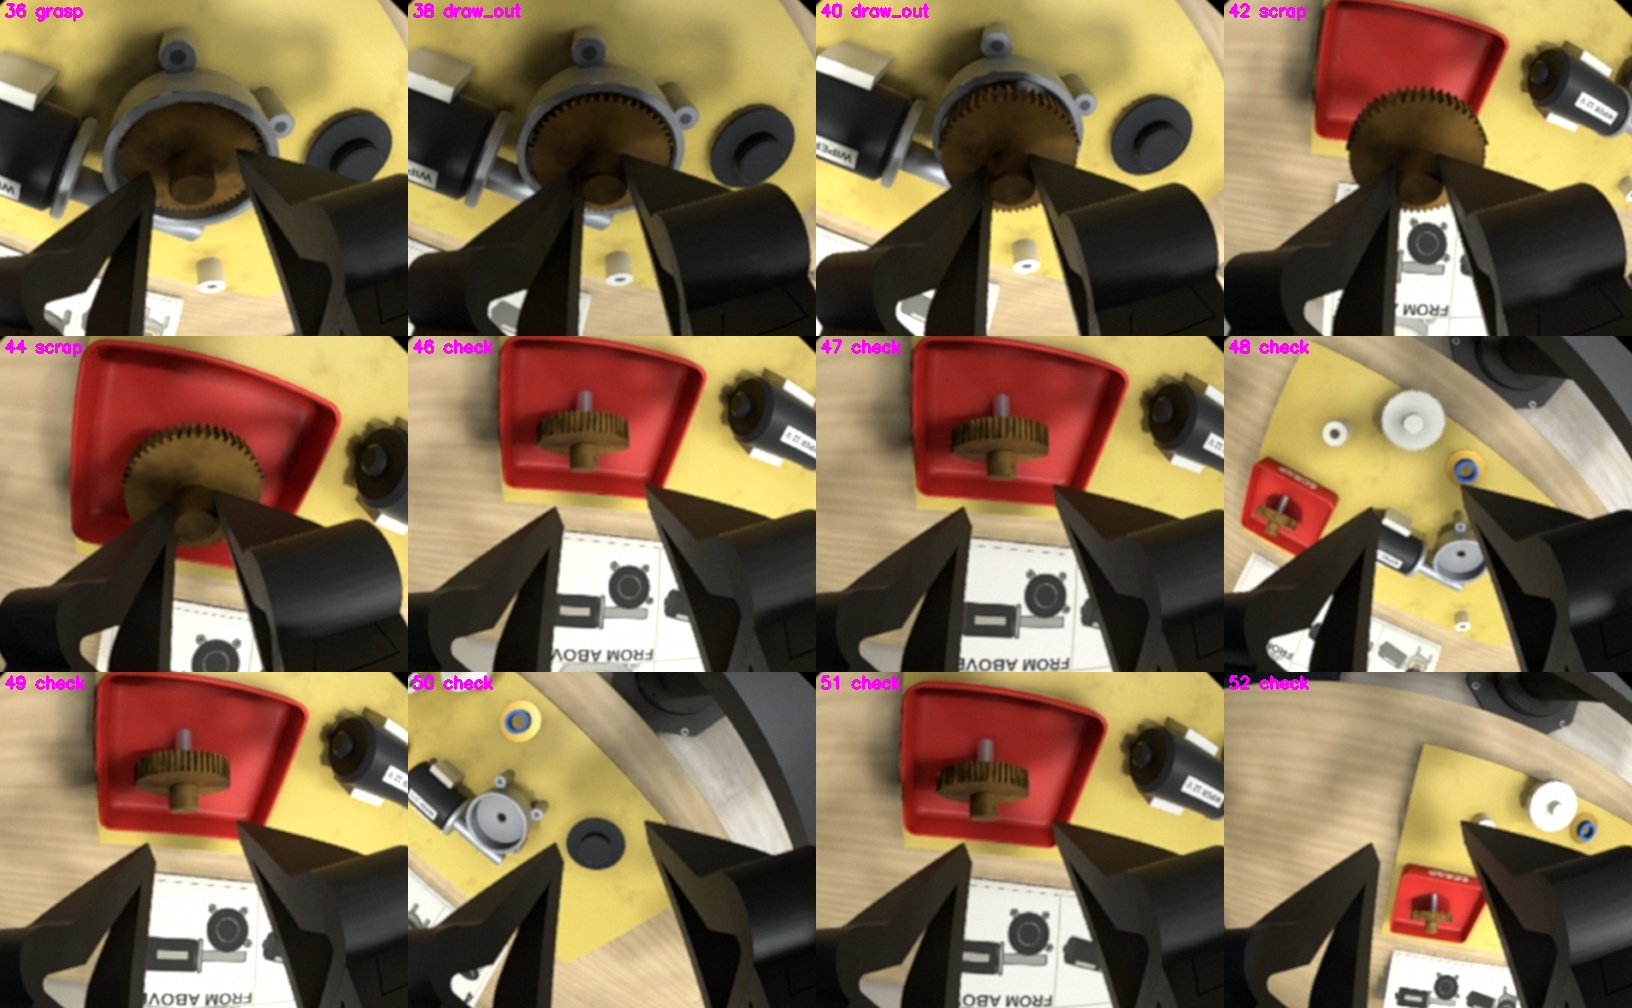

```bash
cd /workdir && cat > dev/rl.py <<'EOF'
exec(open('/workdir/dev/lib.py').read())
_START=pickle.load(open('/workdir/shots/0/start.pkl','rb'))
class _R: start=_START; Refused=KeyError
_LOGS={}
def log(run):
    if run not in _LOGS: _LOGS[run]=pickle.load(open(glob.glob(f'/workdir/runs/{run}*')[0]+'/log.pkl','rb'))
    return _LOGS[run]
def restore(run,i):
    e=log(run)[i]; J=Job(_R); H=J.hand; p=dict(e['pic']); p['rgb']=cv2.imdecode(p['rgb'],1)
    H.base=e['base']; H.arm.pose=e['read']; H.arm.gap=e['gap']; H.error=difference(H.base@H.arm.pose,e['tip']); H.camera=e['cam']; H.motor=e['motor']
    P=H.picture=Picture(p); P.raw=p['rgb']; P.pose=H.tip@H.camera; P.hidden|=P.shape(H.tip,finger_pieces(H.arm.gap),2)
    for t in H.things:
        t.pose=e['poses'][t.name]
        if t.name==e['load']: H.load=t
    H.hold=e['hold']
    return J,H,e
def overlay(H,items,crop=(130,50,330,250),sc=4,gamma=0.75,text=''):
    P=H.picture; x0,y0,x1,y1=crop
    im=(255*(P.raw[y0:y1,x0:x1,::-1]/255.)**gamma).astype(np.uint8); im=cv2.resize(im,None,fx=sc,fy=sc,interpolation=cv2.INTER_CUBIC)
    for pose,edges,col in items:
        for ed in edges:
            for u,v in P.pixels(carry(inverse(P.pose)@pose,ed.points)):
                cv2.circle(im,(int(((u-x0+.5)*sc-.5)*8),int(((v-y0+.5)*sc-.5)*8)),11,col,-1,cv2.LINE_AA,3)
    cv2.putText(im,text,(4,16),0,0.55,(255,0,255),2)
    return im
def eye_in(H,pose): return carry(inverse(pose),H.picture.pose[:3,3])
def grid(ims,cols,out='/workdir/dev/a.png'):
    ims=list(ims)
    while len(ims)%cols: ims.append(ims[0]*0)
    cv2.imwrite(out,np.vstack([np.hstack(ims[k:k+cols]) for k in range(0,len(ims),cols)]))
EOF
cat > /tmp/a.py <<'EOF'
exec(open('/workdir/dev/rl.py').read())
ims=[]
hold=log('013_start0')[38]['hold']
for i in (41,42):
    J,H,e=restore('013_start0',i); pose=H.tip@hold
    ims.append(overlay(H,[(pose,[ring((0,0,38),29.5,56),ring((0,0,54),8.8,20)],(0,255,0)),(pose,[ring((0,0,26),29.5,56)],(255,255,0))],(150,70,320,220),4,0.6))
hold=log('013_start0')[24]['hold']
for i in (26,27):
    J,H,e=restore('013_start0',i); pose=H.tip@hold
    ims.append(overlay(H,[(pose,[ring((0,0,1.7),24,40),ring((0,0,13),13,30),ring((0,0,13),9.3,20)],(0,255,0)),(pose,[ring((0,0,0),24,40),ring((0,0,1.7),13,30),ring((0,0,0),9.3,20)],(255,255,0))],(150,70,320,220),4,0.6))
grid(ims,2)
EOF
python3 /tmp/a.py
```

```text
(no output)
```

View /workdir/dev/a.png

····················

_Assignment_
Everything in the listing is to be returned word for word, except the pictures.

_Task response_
```bash
cd /workdir && cat > dev/rl.py <<'EOF'
exec(open('/workdir/dev/lib.py').read())
_START=pickle.load(open('/workdir/shots/0/start.pkl','rb'))
class _R: start=_START; Refused=KeyError
_LOGS={}
def log(run):
    if run not in _LOGS: _LOGS[run]=pickle.load(open(glob.glob(f'/workdir/runs/{run}*')[0]+'/log.pkl','rb'))
    return _LOGS[run]
def restore(run,i):
    e=log(run)[i]; J=Job(_R); H=J.hand; p=dict(e['pic']); p['rgb']=cv2.imdecode(p['rgb'],1)
    H.base=e['base']; H.arm.pose=e['read']; H.arm.gap=e['gap']; H.error=difference(H.base@H.arm.pose,e['tip']); H.camera=e['cam']; H.motor=e['motor']
    P=H.picture=Picture(p); P.raw=p['rgb']; P.pose=H.tip@H.camera; P.hidden|=P.shape(H.tip,finger_pieces(H.arm.gap),2)
    for t in H.things:
        t.pose=e['poses'][t.name]
        if t.name==e['load']: H.load=t
    H.hold=e['hold']
    return J,H,e
def overlay(H,items,crop=(130,50,330,250),sc=4,gamma=0.75,text=''):
    P=H.picture; x0,y0,x1,y1=crop
    im=(255*(P.raw[y0:y1,x0:x1,::-1]/255.)**gamma).astype(np.uint8); im=cv2.resize(im,None,fx=sc,fy=sc,interpolation=cv2.INTER_CUBIC)
    for pose,edges,col in items:
        for ed in edges:
            for u,v in P.pixels(carry(inverse(P.pose)@pose,ed.points)):
                cv2.circle(im,(int(((u-x0+.5)*sc-.5)*8),int(((v-y0+.5)*sc-.5)*8)),11,col,-1,cv2.LINE_AA,3)
    cv2.putText(im,text,(4,16),0,0.55,(255,0,255),2)
    return im
def eye_in(H,pose): return carry(inverse(pose),H.picture.pose[:3,3])
def grid(ims,cols,out='/workdir/dev/a.png'):
    ims=list(ims)
    while len(ims)%cols: ims.append(ims[0]*0)
    cv2.imwrite(out,np.vstack([np.hstack(ims[k:k+cols]) for k in range(0,len(ims),cols)]))
EOF
cat > /tmp/a.py <<'EOF'
exec(open('/workdir/dev/rl.py').read())
ims=[]
hold=log('013_start0')[38]['hold']
for i in (41,42):
    J,H,e=restore('013_start0',i); pose=H.tip@hold
    ims.append(overlay(H,[(pose,[ring((0,0,38),29.5,56),ring((0,0,54),8.8,20)],(0,255,0)),(pose,[ring((0,0,26),29.5,56)],(255,255,0))],(150,70,320,220),4,0.6))
hold=log('013_start0')[24]['hold']
for i in (26,27):
    J,H,e=restore('013_start0',i); pose=H.tip@hold
    ims.append(overlay(H,[(pose,[ring((0,0,1.7),24,40),ring((0,0,13),13,30),ring((0,0,13),9.3,20)],(0,255,0)),(pose,[ring((0,0,0),24,40),ring((0,0,1.7),13,30),ring((0,0,0),9.3,20)],(255,255,0))],(150,70,320,220),4,0.6))
grid(ims,2)
EOF
python3 /tmp/a.py
```

```text
(no output)
```

View /workdir/dev/a.png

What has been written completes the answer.